TJ, with Lehman shareholders, along with Fannie, Freddie and a lot more besides having been wiped out, along with creditors of Obamamotors, nee General Motors, and untold other mortgagees in various ways, negotiated or not, it is already in the bag that a lot of your second choice did happen, with more to come. With QEII having had her very wet jubilee here in Queens Park, England, and her 60 year reign continuing as we speak, we can expect the even longer lived QE process of monetary dilution to continue apace to QE III, QE IV, QE V before an interregnum arrives by hook or by crook. So your first option is already in the bag too, at least in part.
(i) add two (2) zeros to money of all nations of this galaxy, or (ii) subtract (2) zeros from debt of everybody in this universe
So, either gold at 160,000 or 16.
In financial relativity theory, the mathematics gets quantum entangled at warp speed near event horizons leading to Black Scholes singularities, so it's not a metaphysical certitude that gold will stay right where it is, but perhaps gold will split the difference, with a zero removed from all debt with a zero added to all money.
Being both a saver and a creditor, that seems eminently reasonable.
Gold could thereby stay at $1,727 from 31 December 2012 forward, with everyone living happily ever after.

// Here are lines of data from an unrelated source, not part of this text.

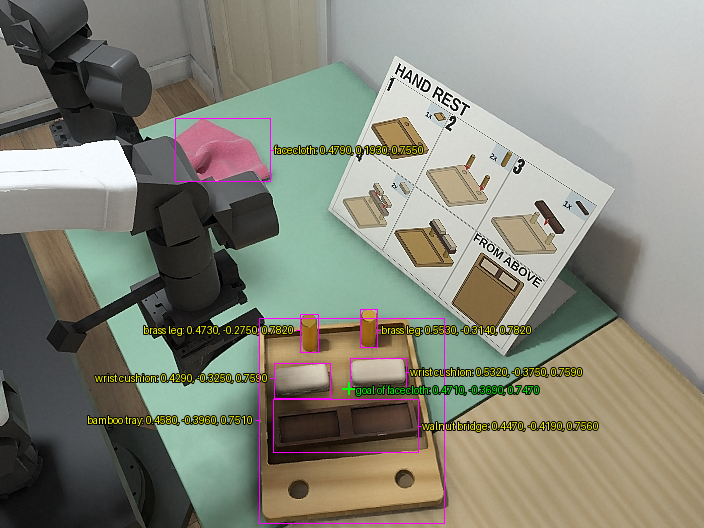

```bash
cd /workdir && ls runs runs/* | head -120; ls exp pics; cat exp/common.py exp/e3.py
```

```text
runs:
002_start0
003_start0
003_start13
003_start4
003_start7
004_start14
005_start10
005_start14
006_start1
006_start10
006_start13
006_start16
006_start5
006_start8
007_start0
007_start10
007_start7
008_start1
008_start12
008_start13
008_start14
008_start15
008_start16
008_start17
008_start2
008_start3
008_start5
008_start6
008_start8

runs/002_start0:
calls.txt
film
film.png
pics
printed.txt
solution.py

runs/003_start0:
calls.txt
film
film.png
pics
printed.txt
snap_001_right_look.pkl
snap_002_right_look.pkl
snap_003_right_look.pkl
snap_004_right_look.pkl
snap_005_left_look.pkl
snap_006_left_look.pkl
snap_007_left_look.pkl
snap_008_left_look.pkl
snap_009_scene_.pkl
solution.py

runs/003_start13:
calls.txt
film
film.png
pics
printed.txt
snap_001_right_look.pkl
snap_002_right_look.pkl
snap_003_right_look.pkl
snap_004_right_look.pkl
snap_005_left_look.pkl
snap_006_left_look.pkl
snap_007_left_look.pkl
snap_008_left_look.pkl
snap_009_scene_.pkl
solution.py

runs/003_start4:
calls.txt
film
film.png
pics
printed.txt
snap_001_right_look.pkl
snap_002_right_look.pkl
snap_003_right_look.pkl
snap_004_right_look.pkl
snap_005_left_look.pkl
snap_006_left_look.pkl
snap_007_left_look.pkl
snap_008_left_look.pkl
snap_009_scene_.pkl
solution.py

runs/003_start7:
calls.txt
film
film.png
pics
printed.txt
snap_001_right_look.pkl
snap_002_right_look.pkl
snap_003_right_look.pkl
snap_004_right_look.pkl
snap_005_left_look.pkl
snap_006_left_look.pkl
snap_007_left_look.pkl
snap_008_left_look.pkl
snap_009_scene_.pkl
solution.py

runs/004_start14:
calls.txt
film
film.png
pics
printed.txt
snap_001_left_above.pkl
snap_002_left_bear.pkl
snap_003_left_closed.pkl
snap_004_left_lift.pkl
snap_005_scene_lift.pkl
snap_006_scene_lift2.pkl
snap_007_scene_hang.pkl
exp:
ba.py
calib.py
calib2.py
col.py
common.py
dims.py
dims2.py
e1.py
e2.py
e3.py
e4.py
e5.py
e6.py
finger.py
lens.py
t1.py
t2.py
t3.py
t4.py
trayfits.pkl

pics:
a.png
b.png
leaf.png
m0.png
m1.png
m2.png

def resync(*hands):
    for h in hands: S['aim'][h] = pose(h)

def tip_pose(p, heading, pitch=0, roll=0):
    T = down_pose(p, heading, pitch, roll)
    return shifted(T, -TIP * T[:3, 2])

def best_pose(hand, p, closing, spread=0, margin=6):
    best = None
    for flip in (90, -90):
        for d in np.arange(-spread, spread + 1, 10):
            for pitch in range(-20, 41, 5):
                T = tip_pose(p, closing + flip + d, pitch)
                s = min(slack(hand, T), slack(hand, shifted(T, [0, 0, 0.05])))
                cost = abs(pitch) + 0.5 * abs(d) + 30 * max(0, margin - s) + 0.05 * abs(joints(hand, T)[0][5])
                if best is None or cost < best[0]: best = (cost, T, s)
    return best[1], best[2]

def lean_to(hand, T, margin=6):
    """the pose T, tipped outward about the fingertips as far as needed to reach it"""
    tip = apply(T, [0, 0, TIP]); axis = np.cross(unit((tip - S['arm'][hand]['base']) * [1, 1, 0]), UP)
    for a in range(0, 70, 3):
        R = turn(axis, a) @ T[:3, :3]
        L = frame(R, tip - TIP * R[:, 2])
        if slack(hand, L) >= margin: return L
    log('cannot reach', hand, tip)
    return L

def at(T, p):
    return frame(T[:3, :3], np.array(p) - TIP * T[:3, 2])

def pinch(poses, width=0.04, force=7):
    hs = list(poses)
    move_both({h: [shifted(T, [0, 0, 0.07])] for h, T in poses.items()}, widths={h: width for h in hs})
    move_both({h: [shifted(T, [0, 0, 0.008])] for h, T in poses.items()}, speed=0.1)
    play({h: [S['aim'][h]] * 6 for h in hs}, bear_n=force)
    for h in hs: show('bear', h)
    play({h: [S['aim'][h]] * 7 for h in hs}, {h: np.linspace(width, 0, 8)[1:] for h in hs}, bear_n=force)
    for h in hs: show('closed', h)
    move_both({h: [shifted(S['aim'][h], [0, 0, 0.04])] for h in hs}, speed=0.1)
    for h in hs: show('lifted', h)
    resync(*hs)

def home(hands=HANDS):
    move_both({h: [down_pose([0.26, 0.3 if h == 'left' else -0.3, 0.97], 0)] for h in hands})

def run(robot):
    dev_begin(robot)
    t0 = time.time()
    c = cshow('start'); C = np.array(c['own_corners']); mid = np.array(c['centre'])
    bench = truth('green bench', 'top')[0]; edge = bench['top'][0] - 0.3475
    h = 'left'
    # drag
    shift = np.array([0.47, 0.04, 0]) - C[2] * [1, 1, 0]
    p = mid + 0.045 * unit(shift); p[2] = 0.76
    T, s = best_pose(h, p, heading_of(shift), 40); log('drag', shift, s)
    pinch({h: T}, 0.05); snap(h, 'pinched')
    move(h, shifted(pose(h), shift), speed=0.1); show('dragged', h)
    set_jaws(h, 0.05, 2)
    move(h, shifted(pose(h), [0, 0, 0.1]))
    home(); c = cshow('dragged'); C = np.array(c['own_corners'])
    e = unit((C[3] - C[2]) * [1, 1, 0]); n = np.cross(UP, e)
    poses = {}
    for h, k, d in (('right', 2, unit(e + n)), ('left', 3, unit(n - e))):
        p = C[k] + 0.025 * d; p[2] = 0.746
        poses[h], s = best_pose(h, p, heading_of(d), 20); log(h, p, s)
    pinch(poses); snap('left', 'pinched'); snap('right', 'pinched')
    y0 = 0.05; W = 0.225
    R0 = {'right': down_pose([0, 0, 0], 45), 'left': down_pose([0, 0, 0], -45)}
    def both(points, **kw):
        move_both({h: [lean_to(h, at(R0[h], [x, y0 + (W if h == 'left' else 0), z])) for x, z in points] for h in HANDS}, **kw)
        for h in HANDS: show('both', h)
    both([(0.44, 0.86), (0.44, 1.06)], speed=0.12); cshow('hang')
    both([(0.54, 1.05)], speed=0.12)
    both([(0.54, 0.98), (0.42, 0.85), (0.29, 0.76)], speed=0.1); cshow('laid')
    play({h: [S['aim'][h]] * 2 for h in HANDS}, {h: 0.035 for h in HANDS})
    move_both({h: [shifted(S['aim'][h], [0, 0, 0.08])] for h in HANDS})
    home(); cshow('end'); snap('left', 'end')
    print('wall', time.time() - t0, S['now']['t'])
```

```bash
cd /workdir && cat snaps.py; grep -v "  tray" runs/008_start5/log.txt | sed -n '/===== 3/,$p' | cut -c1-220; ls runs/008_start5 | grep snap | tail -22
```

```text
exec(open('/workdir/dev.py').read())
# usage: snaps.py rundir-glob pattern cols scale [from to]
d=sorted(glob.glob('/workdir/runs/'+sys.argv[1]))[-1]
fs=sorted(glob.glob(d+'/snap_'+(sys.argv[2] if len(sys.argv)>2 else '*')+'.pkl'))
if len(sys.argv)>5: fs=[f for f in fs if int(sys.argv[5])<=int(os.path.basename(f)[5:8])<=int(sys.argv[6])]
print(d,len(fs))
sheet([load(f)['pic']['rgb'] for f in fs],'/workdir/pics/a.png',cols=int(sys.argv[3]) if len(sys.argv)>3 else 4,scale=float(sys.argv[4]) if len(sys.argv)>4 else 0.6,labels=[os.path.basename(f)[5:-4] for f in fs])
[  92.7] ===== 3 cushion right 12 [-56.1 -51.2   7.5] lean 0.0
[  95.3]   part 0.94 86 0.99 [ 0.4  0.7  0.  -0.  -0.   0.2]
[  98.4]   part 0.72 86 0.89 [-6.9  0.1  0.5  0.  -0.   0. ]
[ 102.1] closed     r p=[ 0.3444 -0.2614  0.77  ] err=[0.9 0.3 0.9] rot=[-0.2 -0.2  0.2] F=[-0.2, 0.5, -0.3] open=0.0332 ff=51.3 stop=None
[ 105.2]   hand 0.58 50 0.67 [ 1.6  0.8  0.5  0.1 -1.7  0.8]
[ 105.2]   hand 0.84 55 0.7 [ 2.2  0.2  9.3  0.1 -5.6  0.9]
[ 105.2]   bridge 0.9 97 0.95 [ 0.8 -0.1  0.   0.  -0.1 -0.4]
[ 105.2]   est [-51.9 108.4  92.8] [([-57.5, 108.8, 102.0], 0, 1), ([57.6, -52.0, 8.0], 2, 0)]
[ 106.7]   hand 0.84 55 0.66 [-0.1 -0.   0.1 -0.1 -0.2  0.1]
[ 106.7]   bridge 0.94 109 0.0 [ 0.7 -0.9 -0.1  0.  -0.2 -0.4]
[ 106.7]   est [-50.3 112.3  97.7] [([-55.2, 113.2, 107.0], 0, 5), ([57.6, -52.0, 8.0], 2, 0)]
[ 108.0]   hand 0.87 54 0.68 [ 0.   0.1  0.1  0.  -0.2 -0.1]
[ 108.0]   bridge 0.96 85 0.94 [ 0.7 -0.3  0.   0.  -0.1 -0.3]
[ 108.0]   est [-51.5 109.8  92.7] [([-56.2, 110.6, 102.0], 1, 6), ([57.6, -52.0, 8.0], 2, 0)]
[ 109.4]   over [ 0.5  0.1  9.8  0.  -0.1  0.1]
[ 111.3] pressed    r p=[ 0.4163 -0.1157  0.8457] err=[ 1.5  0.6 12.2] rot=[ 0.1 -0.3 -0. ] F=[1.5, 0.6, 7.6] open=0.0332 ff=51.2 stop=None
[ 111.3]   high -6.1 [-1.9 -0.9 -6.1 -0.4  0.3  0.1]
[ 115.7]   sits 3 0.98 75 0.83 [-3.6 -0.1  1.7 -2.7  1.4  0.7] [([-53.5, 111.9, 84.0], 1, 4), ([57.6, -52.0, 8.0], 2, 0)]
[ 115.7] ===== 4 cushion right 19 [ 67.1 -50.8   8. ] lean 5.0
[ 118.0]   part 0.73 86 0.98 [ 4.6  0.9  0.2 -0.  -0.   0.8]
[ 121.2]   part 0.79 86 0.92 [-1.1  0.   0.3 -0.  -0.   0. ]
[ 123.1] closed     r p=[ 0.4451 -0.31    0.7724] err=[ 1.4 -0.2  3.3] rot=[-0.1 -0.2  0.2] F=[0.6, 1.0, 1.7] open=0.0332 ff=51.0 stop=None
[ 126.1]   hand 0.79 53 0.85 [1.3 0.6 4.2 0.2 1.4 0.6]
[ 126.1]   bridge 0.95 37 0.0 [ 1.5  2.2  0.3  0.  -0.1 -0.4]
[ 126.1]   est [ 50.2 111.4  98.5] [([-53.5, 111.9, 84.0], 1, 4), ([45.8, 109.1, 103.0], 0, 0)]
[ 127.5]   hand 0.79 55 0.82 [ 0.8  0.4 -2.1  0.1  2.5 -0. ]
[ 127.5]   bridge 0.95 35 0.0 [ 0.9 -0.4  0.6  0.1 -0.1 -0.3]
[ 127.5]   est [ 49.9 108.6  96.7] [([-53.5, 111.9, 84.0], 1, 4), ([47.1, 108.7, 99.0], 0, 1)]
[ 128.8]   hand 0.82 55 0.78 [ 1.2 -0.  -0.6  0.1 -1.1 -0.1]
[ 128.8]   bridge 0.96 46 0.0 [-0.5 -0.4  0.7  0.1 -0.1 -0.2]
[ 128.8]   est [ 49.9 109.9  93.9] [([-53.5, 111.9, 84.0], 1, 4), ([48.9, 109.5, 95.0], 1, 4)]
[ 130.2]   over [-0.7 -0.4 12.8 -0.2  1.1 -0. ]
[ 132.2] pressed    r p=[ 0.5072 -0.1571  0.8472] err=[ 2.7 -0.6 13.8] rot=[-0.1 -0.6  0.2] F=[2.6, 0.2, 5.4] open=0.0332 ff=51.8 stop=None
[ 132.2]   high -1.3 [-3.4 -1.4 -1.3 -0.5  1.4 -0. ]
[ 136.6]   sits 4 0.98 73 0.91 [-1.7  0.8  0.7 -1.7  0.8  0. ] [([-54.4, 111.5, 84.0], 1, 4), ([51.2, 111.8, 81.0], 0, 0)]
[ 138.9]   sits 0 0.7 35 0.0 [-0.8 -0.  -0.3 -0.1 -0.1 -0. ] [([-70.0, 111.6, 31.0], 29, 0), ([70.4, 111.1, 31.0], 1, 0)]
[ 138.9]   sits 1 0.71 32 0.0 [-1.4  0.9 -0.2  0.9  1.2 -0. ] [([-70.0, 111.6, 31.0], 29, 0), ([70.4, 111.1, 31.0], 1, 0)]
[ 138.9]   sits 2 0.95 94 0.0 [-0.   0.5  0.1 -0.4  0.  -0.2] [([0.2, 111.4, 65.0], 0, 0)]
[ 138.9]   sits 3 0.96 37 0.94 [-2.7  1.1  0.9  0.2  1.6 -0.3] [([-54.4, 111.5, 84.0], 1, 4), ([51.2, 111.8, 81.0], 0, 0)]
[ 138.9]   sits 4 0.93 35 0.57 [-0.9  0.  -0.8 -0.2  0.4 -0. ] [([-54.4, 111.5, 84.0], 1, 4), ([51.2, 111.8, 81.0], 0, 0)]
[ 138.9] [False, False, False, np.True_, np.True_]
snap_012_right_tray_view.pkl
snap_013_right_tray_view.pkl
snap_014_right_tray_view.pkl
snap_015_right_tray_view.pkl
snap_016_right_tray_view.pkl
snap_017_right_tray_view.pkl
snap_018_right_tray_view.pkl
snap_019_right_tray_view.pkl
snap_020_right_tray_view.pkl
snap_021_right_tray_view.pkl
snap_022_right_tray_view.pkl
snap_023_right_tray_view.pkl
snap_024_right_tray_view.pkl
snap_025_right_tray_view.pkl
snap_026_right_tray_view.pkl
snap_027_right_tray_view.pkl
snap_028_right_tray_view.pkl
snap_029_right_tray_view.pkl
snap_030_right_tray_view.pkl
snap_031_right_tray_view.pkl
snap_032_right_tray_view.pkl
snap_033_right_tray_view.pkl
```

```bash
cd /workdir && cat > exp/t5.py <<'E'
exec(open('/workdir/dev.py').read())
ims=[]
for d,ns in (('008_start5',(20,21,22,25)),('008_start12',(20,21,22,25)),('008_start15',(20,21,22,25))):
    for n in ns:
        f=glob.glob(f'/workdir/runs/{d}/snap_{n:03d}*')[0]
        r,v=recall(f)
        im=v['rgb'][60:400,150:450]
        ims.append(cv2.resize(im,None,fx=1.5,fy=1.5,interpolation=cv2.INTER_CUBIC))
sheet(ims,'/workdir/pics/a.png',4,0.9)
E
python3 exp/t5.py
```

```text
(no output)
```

For a while anyway, while the new sovereign looms out of Cyberspace into the temporal realm which will supersede both US$ and gold, which might maintain relativity with each other as each sinks into Newtonian monetary irrelevance while Einsteinian financial relativity theory goes from zygote to zeitgeist. Sort of like chimps continued to live in their forests while cro magnons migrated to England and built the industrial revolution. Gold will still have a market among Aztecs. US$ will still function in Peoria. People in Hong Kong will still barter with them.
Three cheers for the Anglo Cro Magnons.